En outre, la littérature stipule que plus une personne consomme de médicaments, plus elle devient à risque de prendre des médicaments inappropriés. Les cliniciens doivent faire preuve d’un jugement infaillible pour évaluer les bénéfices réels de certaines prescriptions et ne pas alourdir le fardeau médicamenteux du patient.

La polypharmacie, néfaste à tout coup?

D’emblée, la polypharmacie n’est pas toujours nuisible. Mais quand le devient-elle? Pour brosser un portrait juste du phénomène, la professeure Sirois travaille à l’aide des banques de données administratives fournies par la RAMQ. « Nous sommes en plein travail de débroussaillage en ce moment. Les données analysées vont nous permettre de connaître la proportion des personnes de 65 ans et plus exposée à la polypharmacie au Québec, de suivre l’évolution du phénomène dans le temps, de définir les groupes à risque et d’évaluer les liens qui existent entre la consommation d’un médicament, les hospitalisations et la mortalité », explique la chercheuse. « Nous pourrons ainsi déterminer des combinaisons gagnantes ou néfastes entre les médicaments et établir un seuil critique pour définir une consommation trop élevée. »

C’est à la lumière de ces résultats que sera développé le système de surveillance. Pour effectuer ce travail colossal, elle s’est entourée d’une équipe chevronnée de chercheurs de partout autour du monde ainsi que de médecins, de gériâtres et de pharmaciens.

Un parcours impressionnant

L’intérêt de Mme Sirois pour la polypharmacie n’est pas le fruit du hasard. Elle a un parcours impressionnant dans le domaine de la pharmacie avec un baccalauréat en pharmacie, une maîtrise en pharmacie d’hôpital, une maîtrise en pharmacie ainsi qu’un doctorat en pharmacoépidémiologie de l’Université Laval.

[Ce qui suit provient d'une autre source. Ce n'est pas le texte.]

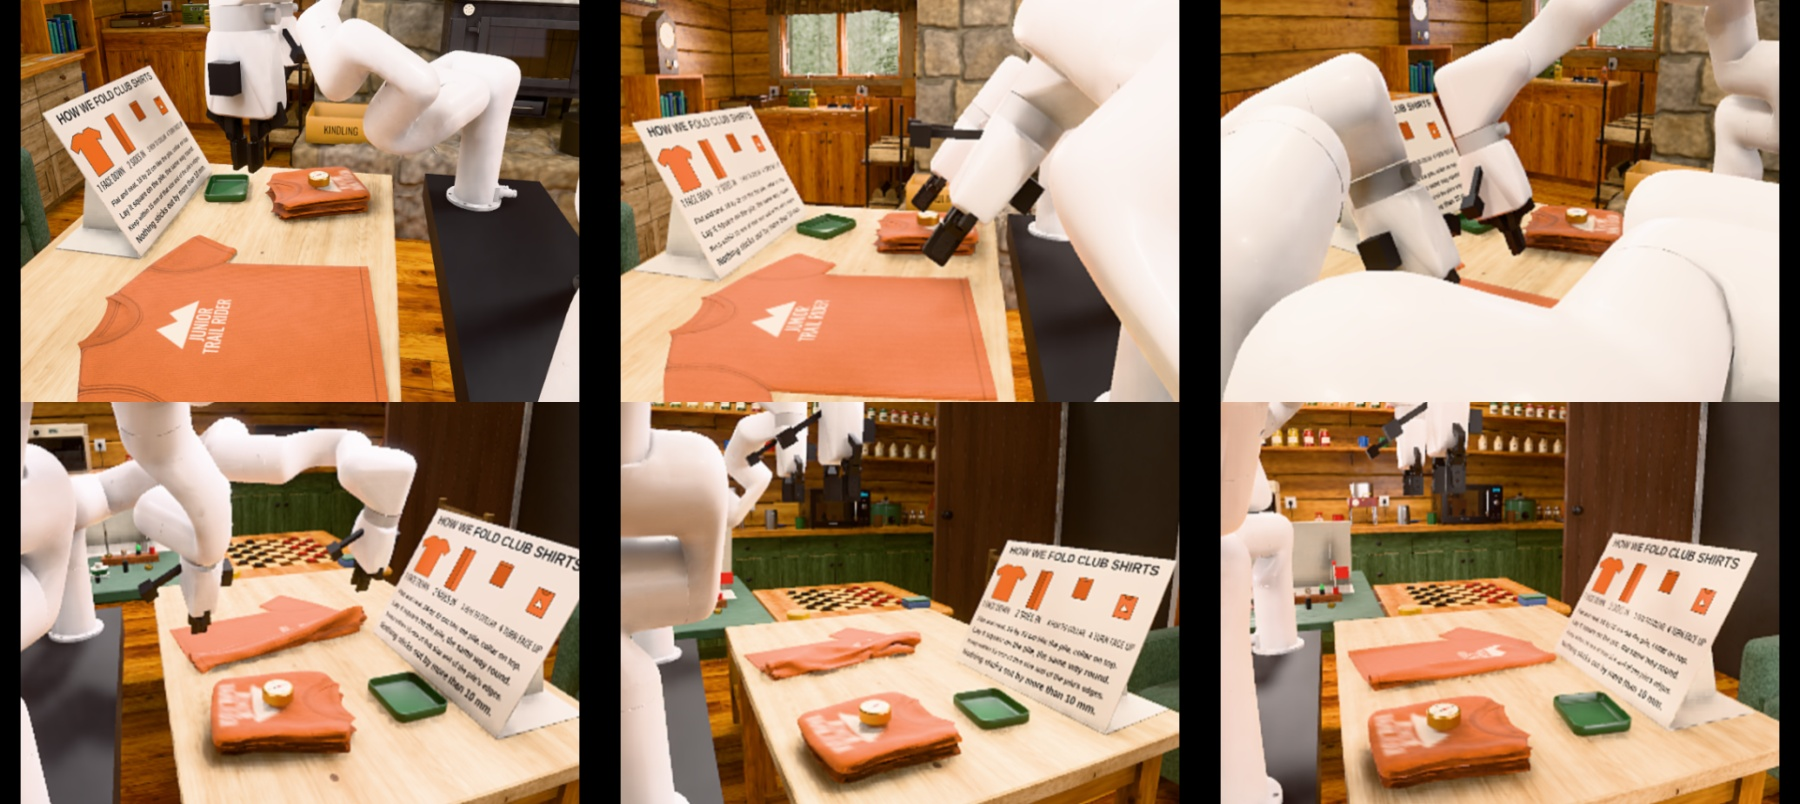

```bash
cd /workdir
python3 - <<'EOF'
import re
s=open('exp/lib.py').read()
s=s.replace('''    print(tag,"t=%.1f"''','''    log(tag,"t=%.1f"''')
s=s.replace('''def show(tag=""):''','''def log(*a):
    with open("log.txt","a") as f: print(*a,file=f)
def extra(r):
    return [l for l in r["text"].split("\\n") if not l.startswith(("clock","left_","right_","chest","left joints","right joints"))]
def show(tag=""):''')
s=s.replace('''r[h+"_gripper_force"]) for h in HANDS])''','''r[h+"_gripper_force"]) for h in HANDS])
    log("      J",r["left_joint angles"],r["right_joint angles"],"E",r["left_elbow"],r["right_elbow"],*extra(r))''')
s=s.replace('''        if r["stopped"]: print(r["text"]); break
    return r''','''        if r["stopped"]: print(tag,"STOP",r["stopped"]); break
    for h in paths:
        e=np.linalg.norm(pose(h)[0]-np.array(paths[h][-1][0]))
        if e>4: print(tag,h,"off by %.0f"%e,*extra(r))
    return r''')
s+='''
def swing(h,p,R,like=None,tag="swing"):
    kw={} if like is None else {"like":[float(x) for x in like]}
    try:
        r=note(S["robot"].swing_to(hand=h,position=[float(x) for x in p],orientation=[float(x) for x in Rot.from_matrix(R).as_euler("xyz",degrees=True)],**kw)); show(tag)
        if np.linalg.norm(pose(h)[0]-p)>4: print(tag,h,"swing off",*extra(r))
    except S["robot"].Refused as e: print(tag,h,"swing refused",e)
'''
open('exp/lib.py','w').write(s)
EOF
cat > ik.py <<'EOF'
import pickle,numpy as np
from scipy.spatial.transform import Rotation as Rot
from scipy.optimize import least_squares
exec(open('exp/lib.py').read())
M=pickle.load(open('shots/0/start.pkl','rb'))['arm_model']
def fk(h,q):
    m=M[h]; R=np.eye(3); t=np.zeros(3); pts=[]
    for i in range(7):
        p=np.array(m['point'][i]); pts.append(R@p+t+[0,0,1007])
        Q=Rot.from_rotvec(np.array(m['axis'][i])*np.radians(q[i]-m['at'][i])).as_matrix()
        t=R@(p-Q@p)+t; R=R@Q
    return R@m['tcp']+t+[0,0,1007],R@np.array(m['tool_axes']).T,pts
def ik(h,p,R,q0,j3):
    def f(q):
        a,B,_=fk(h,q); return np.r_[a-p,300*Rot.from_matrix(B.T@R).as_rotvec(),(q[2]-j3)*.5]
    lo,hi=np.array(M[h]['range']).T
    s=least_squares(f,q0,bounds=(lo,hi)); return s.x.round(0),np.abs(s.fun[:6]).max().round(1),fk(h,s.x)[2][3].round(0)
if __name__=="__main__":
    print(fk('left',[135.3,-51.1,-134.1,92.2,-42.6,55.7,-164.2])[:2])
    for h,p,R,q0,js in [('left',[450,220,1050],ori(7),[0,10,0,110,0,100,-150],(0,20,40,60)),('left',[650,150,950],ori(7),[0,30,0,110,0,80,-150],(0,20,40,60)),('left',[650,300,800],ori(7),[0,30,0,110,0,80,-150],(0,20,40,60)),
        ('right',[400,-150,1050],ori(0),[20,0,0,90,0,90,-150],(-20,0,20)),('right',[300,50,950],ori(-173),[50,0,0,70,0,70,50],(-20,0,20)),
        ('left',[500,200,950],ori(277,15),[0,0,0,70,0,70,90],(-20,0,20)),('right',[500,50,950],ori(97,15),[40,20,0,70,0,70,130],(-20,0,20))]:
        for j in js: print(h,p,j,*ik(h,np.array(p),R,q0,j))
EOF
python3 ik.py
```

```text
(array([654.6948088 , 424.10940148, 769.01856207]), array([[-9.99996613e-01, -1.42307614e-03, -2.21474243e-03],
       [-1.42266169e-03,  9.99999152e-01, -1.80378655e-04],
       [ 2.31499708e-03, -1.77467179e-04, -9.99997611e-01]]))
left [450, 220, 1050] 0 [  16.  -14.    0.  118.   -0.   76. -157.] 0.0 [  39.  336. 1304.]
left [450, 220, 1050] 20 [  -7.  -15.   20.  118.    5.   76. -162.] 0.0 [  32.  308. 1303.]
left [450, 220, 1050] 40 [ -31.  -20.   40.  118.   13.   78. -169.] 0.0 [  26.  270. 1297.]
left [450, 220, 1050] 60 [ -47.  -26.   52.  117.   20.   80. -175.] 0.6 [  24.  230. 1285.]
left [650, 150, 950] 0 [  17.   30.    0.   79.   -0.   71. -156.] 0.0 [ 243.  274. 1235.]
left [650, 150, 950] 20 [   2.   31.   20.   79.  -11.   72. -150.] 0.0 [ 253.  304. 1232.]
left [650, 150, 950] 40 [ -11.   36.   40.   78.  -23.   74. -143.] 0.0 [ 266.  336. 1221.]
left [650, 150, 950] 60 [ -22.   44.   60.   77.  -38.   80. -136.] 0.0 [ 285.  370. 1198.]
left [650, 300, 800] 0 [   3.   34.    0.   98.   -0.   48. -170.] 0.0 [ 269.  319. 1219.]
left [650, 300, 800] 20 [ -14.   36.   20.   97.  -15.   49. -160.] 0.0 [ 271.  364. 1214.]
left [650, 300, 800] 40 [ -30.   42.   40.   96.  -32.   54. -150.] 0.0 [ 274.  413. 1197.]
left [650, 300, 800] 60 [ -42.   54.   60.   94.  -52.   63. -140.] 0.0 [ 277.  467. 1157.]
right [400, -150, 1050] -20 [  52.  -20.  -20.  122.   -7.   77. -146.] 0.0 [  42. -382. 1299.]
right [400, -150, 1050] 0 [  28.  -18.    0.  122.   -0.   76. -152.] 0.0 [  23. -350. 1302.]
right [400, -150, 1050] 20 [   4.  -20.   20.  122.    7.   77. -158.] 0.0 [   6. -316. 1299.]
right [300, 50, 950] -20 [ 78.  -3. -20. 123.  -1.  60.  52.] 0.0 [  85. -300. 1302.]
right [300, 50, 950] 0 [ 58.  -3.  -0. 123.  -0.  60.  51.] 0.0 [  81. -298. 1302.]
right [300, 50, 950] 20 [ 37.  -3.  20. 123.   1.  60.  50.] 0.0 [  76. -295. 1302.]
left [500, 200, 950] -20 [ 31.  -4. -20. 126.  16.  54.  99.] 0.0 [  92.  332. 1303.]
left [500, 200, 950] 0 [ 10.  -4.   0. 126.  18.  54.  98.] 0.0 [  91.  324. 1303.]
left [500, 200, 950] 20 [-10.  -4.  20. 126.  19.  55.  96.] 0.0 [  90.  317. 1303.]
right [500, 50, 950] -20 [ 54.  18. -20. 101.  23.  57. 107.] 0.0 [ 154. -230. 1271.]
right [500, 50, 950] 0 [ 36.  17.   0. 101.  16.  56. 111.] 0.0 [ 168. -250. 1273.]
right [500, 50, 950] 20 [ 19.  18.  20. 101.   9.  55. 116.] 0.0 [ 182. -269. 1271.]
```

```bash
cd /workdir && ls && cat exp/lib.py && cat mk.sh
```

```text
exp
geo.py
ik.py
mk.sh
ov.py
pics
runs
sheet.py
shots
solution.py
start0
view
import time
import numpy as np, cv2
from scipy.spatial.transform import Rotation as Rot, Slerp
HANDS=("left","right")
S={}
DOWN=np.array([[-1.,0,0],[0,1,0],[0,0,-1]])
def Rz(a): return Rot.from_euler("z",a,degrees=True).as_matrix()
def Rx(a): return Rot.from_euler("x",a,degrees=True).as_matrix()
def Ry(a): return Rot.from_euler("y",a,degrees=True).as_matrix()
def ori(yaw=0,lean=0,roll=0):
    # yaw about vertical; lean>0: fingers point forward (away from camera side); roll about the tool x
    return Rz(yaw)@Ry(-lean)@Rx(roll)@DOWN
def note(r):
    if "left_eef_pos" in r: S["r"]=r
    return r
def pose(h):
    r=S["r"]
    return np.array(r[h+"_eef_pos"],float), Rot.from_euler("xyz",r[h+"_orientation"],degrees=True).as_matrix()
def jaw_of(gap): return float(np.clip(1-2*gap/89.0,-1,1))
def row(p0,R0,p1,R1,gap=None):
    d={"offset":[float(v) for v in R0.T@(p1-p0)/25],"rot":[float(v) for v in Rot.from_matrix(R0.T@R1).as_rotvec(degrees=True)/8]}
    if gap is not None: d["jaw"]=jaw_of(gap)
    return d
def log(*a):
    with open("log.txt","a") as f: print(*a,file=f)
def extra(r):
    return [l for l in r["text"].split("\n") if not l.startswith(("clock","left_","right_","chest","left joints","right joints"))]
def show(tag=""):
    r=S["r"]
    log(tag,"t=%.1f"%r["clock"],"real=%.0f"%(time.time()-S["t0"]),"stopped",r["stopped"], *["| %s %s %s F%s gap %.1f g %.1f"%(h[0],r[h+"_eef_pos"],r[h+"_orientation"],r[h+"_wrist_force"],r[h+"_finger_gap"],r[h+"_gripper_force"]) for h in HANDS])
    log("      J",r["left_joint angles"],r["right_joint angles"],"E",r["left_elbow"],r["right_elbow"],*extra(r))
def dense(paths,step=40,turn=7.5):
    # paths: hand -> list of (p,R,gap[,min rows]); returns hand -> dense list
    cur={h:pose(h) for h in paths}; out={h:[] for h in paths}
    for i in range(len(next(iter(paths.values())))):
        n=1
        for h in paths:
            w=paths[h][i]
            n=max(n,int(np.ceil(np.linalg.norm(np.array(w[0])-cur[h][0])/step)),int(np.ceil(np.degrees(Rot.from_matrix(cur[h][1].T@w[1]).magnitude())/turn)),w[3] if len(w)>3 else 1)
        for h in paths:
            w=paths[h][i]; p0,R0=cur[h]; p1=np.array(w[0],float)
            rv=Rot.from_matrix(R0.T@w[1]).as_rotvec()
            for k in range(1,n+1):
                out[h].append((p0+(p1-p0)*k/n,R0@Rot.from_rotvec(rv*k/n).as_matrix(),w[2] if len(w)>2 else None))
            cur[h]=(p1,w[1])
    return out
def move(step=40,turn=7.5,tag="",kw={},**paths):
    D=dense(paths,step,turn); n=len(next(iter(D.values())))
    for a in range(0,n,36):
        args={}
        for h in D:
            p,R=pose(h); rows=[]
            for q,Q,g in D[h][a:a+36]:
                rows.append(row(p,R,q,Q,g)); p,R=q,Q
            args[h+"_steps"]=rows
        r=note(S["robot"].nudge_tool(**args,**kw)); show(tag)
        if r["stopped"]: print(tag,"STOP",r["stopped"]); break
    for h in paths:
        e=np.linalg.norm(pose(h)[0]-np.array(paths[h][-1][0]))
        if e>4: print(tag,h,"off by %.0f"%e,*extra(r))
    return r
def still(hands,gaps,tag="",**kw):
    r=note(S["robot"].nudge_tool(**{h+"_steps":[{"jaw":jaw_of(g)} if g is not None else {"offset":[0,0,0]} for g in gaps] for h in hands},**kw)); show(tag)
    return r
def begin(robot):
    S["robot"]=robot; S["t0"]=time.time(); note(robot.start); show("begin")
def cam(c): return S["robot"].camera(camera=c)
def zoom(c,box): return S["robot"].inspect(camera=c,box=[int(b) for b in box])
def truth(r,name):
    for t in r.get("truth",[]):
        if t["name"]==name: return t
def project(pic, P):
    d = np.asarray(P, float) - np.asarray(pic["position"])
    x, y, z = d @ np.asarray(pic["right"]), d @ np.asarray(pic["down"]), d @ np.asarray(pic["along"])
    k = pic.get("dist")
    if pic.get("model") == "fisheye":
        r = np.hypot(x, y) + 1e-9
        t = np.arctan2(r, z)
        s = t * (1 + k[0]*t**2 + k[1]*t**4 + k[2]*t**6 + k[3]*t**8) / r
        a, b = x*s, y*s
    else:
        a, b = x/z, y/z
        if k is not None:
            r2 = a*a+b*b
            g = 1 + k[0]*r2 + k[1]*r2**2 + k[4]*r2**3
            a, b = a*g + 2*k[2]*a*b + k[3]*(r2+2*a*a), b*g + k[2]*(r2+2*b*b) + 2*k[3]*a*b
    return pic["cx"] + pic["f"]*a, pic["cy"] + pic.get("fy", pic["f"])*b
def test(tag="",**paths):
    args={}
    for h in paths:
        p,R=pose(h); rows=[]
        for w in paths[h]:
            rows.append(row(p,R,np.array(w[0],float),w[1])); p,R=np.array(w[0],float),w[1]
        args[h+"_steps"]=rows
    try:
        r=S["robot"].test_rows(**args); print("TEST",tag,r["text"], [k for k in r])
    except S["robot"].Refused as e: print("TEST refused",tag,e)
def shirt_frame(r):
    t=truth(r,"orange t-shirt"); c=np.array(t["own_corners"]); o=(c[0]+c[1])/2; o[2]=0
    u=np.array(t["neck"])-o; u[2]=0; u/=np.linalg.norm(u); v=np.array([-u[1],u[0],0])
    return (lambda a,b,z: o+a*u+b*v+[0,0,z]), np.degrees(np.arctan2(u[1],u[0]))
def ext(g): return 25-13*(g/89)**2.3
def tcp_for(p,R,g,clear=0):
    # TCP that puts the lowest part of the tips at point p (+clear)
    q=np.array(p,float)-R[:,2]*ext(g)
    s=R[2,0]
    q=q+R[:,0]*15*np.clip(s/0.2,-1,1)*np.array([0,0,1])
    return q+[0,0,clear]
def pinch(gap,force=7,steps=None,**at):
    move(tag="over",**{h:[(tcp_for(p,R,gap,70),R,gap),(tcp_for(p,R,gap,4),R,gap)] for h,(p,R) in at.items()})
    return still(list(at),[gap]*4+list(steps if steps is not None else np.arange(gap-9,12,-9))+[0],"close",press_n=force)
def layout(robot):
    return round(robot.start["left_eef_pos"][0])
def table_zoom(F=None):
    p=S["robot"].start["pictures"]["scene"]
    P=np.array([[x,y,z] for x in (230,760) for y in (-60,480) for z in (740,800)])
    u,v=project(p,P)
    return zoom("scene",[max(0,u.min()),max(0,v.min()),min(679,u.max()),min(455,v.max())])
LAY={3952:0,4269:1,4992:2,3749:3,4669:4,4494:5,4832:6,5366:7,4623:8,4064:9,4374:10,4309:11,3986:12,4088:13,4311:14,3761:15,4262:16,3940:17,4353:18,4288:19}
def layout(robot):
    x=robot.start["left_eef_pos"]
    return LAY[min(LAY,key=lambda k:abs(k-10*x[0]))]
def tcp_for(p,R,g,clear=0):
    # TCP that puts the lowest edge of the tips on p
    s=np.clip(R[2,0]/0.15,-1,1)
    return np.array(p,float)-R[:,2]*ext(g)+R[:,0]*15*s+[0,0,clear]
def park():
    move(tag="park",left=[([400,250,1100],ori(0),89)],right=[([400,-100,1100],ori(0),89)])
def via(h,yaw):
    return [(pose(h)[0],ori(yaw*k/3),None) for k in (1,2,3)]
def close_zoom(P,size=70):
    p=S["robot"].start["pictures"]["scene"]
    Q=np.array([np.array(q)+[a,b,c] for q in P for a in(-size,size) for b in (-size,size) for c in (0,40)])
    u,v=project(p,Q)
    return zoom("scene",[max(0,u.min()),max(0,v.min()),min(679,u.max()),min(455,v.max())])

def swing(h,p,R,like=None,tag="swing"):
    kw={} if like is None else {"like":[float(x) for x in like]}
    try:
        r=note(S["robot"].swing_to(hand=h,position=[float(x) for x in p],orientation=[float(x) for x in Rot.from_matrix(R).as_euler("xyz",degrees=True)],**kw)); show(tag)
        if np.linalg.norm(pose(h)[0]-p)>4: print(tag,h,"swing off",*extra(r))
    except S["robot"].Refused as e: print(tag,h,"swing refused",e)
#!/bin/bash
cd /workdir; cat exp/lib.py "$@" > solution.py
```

C’est en 2012, dans le cadre de son postdoctorat en pharmacoépidémiologie à l’Université McGill, qu’elle commence à s’intéresser à la polypharmacie. Elle obtient d’ailleurs, dans le cadre de son doctorat et de son postdoctorat, une bourse du Fonds de recherche du Québec - santé (FRQS) pour mener à terme ses projets. Depuis l’automne 2014, elle est chercheuse associée au Centre d’excellence sur le vieillissement de Québec du Centre de recherche du CHU de Québec.

La professeure de l’UQAR détient également de nombreuses années d’expérience sur le terrain. Après son baccalauréat, elle a intégré le milieu professionnel en devenant pharmacienne communautaire dans le Bas-Saint-Laurent. À la suite de sa maîtrise en pharmacie d’hôpital, elle a travaillé à temps partiel pour l’Institut de cardiologie et de pneumologie de Québec (ICPQ) (Hôpital Laval), tout en complétant son doctorat. Elle joint les rangs de l’UQAR à titre de professeure en 2012, après son postdoctorat.

« De plus en plus de preuves existent quant aux bénéfices de diminuer le nombre de médicaments chez un patient, surtout chez les aînés. Mieux comprendre la polypharmacie nous permettra d’envisager des solutions de déprescription en concertation avec les prescripteurs, les pharmaciens et les patients », conclut la chercheuse.